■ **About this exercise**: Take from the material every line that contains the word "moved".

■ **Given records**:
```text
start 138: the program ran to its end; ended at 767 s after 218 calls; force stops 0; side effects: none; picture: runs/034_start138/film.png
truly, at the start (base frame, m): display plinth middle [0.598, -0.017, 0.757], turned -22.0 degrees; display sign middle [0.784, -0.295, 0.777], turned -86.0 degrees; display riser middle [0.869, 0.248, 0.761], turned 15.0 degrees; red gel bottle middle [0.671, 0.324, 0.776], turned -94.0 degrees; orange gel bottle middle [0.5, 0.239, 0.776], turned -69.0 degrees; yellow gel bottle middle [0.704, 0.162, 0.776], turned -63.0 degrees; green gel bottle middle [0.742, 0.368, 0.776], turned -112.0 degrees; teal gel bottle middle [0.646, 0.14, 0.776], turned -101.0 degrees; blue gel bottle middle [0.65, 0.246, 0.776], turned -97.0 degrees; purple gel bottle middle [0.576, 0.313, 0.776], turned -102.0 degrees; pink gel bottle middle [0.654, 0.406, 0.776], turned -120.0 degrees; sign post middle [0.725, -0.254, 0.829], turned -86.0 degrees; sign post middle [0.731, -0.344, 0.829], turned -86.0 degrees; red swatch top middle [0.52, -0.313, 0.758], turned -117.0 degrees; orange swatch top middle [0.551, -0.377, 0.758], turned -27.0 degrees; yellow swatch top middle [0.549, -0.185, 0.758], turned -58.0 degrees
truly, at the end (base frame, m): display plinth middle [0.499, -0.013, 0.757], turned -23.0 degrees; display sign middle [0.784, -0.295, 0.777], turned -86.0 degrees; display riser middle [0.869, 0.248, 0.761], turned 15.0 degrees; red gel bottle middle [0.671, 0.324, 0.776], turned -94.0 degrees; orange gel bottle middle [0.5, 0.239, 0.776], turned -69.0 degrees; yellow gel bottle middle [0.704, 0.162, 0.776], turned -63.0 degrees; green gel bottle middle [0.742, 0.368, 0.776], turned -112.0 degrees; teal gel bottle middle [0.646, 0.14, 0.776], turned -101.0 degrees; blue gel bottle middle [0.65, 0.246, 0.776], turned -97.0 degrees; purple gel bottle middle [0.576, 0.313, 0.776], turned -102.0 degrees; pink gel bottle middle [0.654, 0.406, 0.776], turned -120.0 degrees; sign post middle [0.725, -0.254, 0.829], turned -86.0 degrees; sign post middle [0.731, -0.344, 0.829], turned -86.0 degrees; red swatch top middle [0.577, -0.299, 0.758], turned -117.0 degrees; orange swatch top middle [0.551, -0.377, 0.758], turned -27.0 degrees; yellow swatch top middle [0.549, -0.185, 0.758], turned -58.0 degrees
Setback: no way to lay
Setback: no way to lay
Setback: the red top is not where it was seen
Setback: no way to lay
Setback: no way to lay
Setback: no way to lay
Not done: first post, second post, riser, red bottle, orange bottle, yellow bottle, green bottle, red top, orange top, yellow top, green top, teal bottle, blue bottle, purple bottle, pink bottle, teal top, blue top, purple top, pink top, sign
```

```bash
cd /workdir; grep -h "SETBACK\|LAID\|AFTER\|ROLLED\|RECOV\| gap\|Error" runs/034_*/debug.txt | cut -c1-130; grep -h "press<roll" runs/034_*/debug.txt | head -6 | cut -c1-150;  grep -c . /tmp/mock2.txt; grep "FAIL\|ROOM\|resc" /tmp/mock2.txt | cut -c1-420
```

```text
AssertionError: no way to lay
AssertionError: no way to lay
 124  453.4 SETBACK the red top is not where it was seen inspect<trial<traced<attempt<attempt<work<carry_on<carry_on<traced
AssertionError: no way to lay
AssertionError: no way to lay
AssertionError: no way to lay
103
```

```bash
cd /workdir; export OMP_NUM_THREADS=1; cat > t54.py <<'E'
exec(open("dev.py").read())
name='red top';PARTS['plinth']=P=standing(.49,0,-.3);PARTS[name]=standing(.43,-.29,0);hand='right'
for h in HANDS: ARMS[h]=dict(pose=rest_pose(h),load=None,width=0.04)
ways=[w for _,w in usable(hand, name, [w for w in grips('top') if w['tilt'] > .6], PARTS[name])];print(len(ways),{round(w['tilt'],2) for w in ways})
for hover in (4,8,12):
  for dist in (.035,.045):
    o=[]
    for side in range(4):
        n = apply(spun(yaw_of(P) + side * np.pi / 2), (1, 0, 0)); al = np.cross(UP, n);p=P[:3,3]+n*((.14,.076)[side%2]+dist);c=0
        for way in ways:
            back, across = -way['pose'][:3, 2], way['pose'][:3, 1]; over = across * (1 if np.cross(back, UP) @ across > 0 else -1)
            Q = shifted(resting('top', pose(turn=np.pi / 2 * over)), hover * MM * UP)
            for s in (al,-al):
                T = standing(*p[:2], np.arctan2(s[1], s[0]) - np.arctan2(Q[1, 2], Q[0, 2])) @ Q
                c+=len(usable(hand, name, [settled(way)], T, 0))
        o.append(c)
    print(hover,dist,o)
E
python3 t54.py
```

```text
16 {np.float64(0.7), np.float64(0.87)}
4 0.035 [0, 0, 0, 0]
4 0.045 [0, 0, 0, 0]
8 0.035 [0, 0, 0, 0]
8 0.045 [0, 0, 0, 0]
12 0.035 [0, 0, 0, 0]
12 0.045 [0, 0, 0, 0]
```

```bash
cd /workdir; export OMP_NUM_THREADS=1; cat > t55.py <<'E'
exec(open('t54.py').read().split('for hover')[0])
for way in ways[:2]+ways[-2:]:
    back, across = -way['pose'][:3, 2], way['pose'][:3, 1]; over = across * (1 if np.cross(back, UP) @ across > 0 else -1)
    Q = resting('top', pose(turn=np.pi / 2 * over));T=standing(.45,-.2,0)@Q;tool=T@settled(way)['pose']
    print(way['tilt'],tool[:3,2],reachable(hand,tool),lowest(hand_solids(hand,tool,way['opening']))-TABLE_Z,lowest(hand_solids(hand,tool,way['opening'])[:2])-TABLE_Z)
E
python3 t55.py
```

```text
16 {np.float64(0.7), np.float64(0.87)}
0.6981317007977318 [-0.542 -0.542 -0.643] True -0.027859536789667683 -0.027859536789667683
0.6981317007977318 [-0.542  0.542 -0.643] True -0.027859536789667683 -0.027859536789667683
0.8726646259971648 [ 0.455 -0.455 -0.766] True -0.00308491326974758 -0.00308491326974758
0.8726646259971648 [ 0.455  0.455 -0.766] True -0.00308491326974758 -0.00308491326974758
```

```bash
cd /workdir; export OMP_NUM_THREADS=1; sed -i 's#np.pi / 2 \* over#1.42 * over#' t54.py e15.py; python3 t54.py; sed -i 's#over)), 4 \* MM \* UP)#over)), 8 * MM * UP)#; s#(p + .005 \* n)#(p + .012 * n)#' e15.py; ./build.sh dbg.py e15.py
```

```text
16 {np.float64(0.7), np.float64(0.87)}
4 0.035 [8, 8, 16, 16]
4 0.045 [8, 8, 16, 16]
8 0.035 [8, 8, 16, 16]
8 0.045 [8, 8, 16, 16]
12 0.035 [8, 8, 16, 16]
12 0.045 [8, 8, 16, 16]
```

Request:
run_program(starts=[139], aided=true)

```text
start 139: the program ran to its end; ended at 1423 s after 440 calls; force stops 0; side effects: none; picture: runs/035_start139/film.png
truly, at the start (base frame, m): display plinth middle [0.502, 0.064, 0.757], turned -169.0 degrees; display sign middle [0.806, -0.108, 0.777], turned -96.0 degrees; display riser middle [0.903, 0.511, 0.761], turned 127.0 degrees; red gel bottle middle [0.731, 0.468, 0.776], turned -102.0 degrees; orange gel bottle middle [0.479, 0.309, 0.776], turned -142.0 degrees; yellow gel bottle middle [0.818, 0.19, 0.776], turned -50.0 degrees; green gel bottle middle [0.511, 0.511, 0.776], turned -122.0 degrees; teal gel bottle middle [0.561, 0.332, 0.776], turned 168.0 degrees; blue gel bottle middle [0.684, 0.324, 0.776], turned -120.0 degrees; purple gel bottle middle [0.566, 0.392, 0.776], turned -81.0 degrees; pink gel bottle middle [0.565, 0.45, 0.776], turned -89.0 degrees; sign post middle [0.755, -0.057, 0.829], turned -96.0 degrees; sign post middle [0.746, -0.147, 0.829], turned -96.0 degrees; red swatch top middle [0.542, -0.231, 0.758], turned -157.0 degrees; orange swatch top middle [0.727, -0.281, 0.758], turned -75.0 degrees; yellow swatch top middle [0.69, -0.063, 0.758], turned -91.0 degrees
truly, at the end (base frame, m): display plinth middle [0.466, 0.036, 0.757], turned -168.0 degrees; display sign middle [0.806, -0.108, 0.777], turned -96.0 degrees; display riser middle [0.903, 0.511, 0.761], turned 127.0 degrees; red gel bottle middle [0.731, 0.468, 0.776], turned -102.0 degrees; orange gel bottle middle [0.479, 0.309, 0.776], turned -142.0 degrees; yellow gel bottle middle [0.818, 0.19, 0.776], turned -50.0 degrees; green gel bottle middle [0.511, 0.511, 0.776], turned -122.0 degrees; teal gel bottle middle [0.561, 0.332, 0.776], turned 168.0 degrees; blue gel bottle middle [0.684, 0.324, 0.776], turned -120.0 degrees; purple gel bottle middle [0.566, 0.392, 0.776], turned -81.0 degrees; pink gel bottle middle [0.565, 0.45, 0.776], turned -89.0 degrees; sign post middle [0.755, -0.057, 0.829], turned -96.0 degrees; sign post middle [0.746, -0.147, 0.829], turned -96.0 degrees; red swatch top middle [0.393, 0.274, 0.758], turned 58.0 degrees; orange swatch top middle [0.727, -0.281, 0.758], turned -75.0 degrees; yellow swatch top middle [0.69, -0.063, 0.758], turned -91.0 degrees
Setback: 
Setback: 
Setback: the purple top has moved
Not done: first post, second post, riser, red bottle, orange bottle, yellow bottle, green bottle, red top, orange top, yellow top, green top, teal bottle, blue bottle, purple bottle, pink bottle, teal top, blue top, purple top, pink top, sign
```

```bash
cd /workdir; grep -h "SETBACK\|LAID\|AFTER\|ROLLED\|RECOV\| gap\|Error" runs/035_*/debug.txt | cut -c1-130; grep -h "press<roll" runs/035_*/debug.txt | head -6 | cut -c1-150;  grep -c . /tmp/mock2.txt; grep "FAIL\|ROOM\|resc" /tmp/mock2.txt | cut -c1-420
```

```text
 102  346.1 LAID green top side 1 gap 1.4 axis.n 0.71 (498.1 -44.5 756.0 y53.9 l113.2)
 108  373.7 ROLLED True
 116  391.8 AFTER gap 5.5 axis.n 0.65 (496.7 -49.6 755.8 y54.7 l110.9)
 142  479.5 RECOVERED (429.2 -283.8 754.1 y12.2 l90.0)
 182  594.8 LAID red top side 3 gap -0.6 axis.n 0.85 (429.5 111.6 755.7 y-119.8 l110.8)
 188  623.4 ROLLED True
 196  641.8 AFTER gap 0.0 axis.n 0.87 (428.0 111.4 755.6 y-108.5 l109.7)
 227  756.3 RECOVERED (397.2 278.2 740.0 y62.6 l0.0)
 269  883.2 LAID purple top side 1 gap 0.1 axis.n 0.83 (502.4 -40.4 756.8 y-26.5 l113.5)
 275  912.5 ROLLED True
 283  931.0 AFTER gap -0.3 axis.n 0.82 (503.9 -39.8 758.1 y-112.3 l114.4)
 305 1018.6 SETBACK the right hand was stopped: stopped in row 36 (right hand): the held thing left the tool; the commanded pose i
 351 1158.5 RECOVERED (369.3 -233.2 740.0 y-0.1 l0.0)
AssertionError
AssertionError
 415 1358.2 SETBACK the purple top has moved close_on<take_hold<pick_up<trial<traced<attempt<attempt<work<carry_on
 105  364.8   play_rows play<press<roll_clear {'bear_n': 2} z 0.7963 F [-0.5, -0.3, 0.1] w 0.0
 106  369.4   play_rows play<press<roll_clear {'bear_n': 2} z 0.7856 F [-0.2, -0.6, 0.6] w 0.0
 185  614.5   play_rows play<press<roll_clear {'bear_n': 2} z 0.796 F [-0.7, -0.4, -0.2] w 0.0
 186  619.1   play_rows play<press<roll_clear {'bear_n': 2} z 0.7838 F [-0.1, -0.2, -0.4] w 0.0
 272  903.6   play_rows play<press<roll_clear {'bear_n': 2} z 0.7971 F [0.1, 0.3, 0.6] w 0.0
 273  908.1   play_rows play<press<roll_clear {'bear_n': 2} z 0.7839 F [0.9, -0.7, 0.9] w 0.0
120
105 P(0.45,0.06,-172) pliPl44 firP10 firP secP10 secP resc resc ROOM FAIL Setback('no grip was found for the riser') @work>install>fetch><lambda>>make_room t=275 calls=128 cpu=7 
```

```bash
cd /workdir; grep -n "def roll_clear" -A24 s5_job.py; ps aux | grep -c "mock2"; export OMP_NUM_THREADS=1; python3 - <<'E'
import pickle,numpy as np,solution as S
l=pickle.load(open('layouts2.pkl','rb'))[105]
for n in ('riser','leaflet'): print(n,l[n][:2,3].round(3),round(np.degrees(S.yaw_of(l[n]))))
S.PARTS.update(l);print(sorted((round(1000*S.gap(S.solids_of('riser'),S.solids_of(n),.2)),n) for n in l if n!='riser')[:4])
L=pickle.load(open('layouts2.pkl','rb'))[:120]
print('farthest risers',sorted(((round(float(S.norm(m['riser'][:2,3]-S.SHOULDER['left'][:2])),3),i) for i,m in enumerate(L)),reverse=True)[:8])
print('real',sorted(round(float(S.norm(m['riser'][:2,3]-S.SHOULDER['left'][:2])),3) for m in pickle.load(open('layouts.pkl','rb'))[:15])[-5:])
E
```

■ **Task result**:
Setback: the purple top has moved
 415 1358.2 SETBACK the purple top has moved close_on<take_hold<pick_up<trial<traced<attempt<attempt<work<carry_on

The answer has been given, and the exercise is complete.